The decay isn't actually decay at all, but represents the complement of lines that define peripheral functionality. Lines defining peripheral functionality typically require modification (refactoring) as additional functionality is added. The asymptote which all the curves illustrate but the fit cannot capture represents the proportion of irreducible core functionality.
Simply adding a constant to the fit might fix all the problems.
 I'm only mentioning this footnote due to the article picking on Angular (fairly or unfairly), but the point I made that this is footnoting is relevant to them potentially.
It's all about context. What's the cost of "breaking things"? Does your not-yet-monetized social network startup go down for a couple of hours?
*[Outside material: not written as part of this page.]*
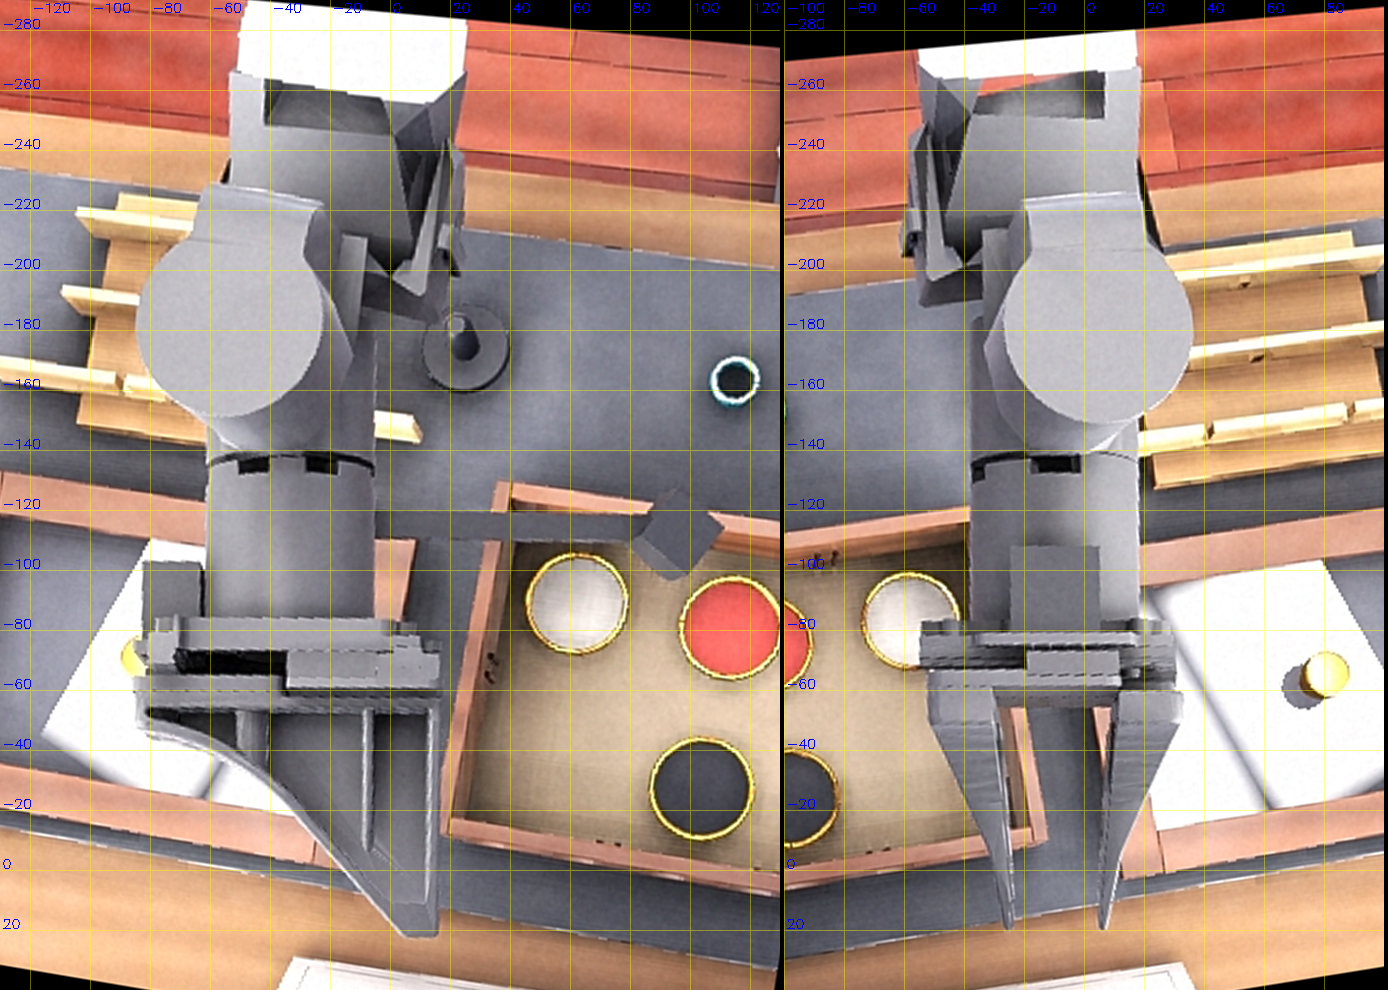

Or does someone die?
Also, I have witnessed first-hand the slowdown in productivity that a "move fast and break things" approach has when what you are breaking is your team's ability to work quickly and confidently with the code base.
I wonder if there any research articles discussing the correlation between code-change and other metrics like product quality, change frequency of team members, estimation success, etc.
My question sparked for your request of a RESEARCH article and not a "normal" blog post.
I would like to know why you want a "research" article, that I assumed being an academic article, instead of a blog post.
This article comes up with a tool measuring the half-life of the code and demonstrates it on some project. What I was requested as an addition is the discussion of correlation of this metric with other metrics.
Being said that, a "paper" makes a difference compared to a "blog post" at some cases. Sometimes, in order to convince your directors and project managers about your change proposals to the programming processes, you need to support your idea with more serious work.
For example, in my previous company, I could use such an academic research in order to demand more time budget for "code-cleanup" periods where the team focuses just to re-writing the parts of legacy code, instead of bugfixes and new features.
I am surprised that this small request offended someone.
What left me wonder is the assumption that an academic paper is more serious than a blog post; I frequent the academic and that is just not true, especially in our field.
Then, of course, upper management may not share this point of view.
We are openly discussing the article, we are deciding what we do like and what we don't like about it and we are deciding if the article is worth our attention.
How it is different from an academic peer review process?
Sure the academic peer review processes are blind, but those are a double edge sword.
How many lines of code will it be in fifty years? Will we have to come up with new systems to manage the fact that individuals only really understand smaller and smaller pieces of it? Will it reach a mass where like a black hole it collapses from some uncomprehensible failure?
There have never been things like this that just grow in complexity forever.
But it's perceptually less work to accrete a few hundred new lines to the system than to engineer a 10x reduction that introduces an entirely new architecture layer, so nobody does, or only a few research-driven projects. Programmers are, after all, lazy and deadline-driven. And while proprietary software tends to accrete due to corporate dynamics creating an environment of continuous growth, open-source projects are often built on accretion as an assumed benefit.
My own software goal, having viewed this landscape, is to be stubborn enough for long enough to score some of the 10x wins and share those so that "more with less" becomes a little more viable. I do think that all codebases go obsolete eventually, but the overall ecosystem doesn't have to depend on them so long there's data and protocol compatibility.
The evolution of the species? Homo sapiens seem rather complex.
Perhaps what we'll see is that over time, large portions of what have been long list of pedantic instructions become decision models that get tweaked over time. Imagine when referring to the size of a software system using two numbers: MLOCs and MDPs (Matured Decision Points). Not unlike industrial revolution assembly lines compared to the automated factories of today — modern factory workers are some degrees removed from the step-by-step movements.
Or a new implementation (or OS) could come along, with compelling advances and no baggage. The old code doesn't so much collapse as become obsolete.
Would this give newbies a great new tool to answer their question of which framework or language to learn?
Rails or Django? Django lasts longer.
Angular or React?
VueJs just a trend?
You could answer all these questions with this kind of analysis.
But more on-topic, nice article, well done!
This might actually be an interesting metric in regards to project architecture and/or project management.
Totally agree that exponential model explanatory power is great.
Definitely some merit to reason #3 - people are more willing to work on something that they can easily build on top of.
Probably wouldn't be too hard for the interpreted languages.
There had been _many_ *nix'es by 2006, so the territory had significant prior art and with it collective deep understanding of the problems being solved. Angular sprouted alongside a number of other SPA frameworks in an ecosystem that was experiencing a "growth-spurt" (using that term loosely) — lots of variables.
Perhaps we could talk about "intrinsic churn" vs. "accidental churn". The former results from the codebase keeping up with the "drift" in the problem space; the latter comes from having to learn.
But it doesn't seem fair to directly compare 2005 14 year old stable 2.6 Linux to projects which did basically foundational initial releases and not mention it.